精神科医が持つ発達障害の疑問にダイレクトに答える書
書評者: 広沢 正孝 (順天堂大大学院教授・精神保健学)
 近年,成人の精神科医療の現場では,発達障害を持つ患者に出会う機会が多い。そればかりではない。大学のキャンパスや職場においても,発達障害者と思われる人たちへの対応に苦慮しているスタッフの声をよく聞く。主に成人を対象としてきた一般の精神科医も,もはや発達障害の概念なしに診療を行うことが困難になってきているのであろう。本書の著者の一人である宮岡等氏は,この状況を幕末の「黒船来航」に例えている。それほどまでに,(成人の)精神科医にとって発達障害は忽然と現れ,対応を迫られても,その具体的なイメージが浮かびにくい対象なのかもしれない。

 本書は,発達障害に戸惑いを覚えている精神科医や医療関係者の立たされた状況をくんで編集されたものである。どうしても発達障害に対して不安や苦手意識をぬぐいきれない精神科医(医療関係者)には,どのように「黒船」に対する自身の臨床のスタンスを構築し直せばよいのかといった,そもそもの視点を教えてくれる。この点が,既存の「大人の発達障害」をめぐる書籍や雑誌との大きな相違であるといえよう。

 本書は,宮岡氏が,成人の精神科医,および若き臨床医を育成する教育者の視点から,成人の発達障害者に出会ったときの戸惑いを,児童精神科医である内山登紀夫氏にぶつけながら,発達障害[主に自閉症スペクトラム障害(ASD)]に関する「頭の整理」をしていく形で,展開されている。第1章の「なぜ大人の発達障害なのか」に続く第2章「知っておきたい発達障害の基礎知識」では,ASDの診療に臨む際にわれわれがおさえておきたいポイントが,わかりやすく示されている。とくに成人の精神科外来の中にも,相当数のASD者が含まれている可能性があるという指摘は,日常臨床場面で「発達障害をみる眼」を持つことの重要性を喚起してくれる。

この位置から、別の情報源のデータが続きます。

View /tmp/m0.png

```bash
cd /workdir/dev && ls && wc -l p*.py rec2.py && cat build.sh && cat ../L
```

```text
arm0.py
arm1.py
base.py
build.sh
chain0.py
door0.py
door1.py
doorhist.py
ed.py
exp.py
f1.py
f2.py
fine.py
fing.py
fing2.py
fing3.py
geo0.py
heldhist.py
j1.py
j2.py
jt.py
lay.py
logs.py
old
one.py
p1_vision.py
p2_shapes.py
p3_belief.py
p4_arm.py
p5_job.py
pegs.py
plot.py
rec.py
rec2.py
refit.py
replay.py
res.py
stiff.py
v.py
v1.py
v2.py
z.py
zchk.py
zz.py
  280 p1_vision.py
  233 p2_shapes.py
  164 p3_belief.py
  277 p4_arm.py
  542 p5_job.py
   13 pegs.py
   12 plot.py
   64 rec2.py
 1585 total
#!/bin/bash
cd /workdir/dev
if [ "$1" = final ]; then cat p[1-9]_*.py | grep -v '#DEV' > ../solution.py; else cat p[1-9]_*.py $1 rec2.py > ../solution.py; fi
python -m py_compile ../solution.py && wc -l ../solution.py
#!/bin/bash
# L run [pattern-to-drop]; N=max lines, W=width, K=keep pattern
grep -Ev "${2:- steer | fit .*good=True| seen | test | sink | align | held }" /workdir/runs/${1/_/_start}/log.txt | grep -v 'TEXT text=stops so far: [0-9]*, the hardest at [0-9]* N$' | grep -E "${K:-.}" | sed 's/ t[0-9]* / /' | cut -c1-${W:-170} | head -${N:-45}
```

 第3章の「診断の話」では,ASDの診断に当たってのポイントが具体的に示されている。まずは,常にわれわれが「社会性,コミュニケーション,イマジネーションの障害」というASDの三つ組みの症状に加え,感覚過敏に注意を払って患者に向かう姿勢を持つこと,さらには統合失調症にしろ気分障害にしろ,典型的な症状,状態像,経過でなければASDを疑う目を持つこと,そのためにも操作的診断を超えた臨床力を身につけておくこと(特に若い医師の場合)が強調されている。その上でこの章では,統合失調症,うつ病,双極性障害,境界性パーソナリティ障害,強迫性障害,身体表現性障害との具体的な異同が述べられ,ASDを疑う際の具体的なポイントがわかりやすく語られている。なお,この章で興味深い著者らの議論は,精神科診断に当たって,外因,内因,心因に加え発達障害因という第4の軸を持つ必要性の指摘であろう。また発達障害においては,たとえ似た症状であっても,従来の症状論をそのまま用いることが必ずしも適切とはいえないという見解は,さらなる議論が期待される精神医学の課題ともいえよう。

 第4章の「治療とケア―どう捉え,どうするべきか」では,ASD者が呈する症状の心理学的な意味を探るよりも,第一に環境調整を考え,たとえ心理的な意味を考えるにしても,ASD者の視点に立った実践的な意味を捉えることが,治療とケアに重要であると述べられている。本文では,その具体的な例も織り交ぜられ,例えば同じうつでも,発達障害の人たちの呈するうつの場合,「休みましょう」は彼らの混乱を招きかねず,具体的な期間などを明確に示す必要があることなどが示されている。

 第5章「ADHDと学習障害」では,ここまでASDで触れてきた事柄が,ADHDと学習障害に関連しても討論されている。

 繰り返しになるが,本書では成人の精神科医が確かめたかった疑問が,宮岡氏からダイレクトに発せられ,それを児童精神科医である内山氏がわかりやすく解説してくれている。何よりもそのやりとり自体に,これまで抱いてきた発達障害に取り組む際の不安を払拭する契機をつかめる読者もいるのではないかと思う。その意味で本書の構成スタイルには,発達障害に戸惑っている精神医療の専門家に対する「優しい眼差し」が感じられる。